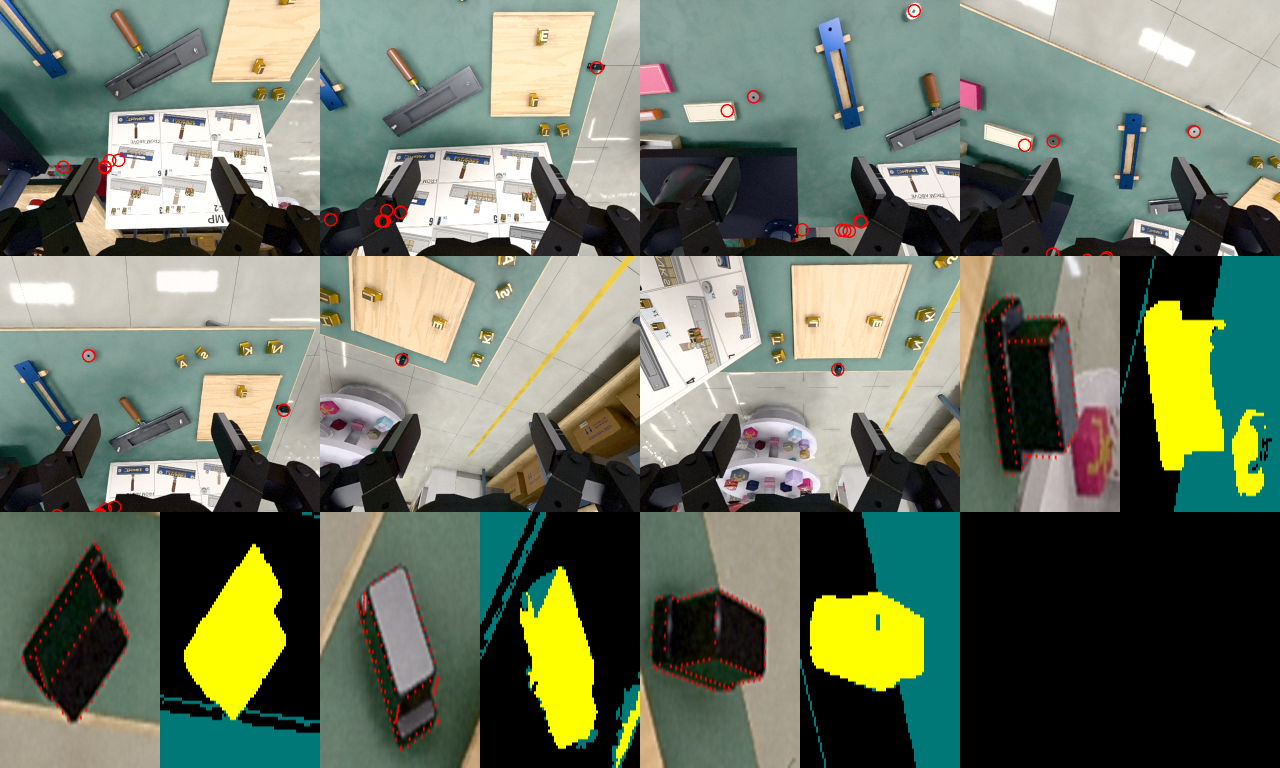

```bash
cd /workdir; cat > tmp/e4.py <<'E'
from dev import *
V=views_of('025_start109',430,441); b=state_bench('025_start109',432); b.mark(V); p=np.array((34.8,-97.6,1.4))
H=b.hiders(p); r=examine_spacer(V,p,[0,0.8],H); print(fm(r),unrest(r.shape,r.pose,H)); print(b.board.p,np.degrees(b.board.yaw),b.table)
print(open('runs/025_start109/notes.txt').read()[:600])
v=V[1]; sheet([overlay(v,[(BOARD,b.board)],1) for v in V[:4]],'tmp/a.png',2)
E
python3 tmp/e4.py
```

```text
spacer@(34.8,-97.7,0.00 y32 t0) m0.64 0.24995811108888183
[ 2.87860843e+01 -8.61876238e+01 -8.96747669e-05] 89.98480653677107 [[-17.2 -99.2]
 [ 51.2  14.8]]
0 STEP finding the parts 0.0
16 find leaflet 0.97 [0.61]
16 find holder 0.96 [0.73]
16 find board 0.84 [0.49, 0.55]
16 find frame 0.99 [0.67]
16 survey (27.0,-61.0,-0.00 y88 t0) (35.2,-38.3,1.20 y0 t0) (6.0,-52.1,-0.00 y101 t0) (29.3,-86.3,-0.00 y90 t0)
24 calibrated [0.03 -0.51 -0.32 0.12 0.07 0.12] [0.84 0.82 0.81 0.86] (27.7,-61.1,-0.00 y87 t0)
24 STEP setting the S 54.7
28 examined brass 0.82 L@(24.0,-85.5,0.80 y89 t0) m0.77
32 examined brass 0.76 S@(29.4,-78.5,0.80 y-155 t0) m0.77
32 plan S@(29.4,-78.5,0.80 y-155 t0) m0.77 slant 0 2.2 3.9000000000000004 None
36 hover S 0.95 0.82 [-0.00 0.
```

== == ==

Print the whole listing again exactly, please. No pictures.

```bash
cd /workdir; cat > tmp/e4.py <<'E'
from dev import *
V=views_of('025_start109',430,441); b=state_bench('025_start109',432); b.mark(V); p=np.array((34.8,-97.6,1.4))
H=b.hiders(p); r=examine_spacer(V,p,[0,0.8],H); print(fm(r),unrest(r.shape,r.pose,H)); print(b.board.p,np.degrees(b.board.yaw),b.table)
print(open('runs/025_start109/notes.txt').read()[:600])
v=V[1]; sheet([overlay(v,[(BOARD,b.board)],1) for v in V[:4]],'tmp/a.png',2)
E
python3 tmp/e4.py
```

```text
spacer@(34.8,-97.7,0.00 y32 t0) m0.64 0.24995811108888183
[ 2.87860843e+01 -8.61876238e+01 -8.96747669e-05] 89.98480653677107 [[-17.2 -99.2]
 [ 51.2  14.8]]
0 STEP finding the parts 0.0
16 find leaflet 0.97 [0.61]
16 find holder 0.96 [0.73]
16 find board 0.84 [0.49, 0.55]
16 find frame 0.99 [0.67]
16 survey (27.0,-61.0,-0.00 y88 t0) (35.2,-38.3,1.20 y0 t0) (6.0,-52.1,-0.00 y101 t0) (29.3,-86.3,-0.00 y90 t0)
24 calibrated [0.03 -0.51 -0.32 0.12 0.07 0.12] [0.84 0.82 0.81 0.86] (27.7,-61.1,-0.00 y87 t0)
24 STEP setting the S 54.7
28 examined brass 0.82 L@(24.0,-85.5,0.80 y89 t0) m0.77
32 examined brass 0.76 S@(29.4,-78.5,0.80 y-155 t0) m0.77
32 plan S@(29.4,-78.5,0.80 y-155 t0) m0.77 slant 0 2.2 3.9000000000000004 None
36 hover S 0.95 0.82 [-0.00 0.
```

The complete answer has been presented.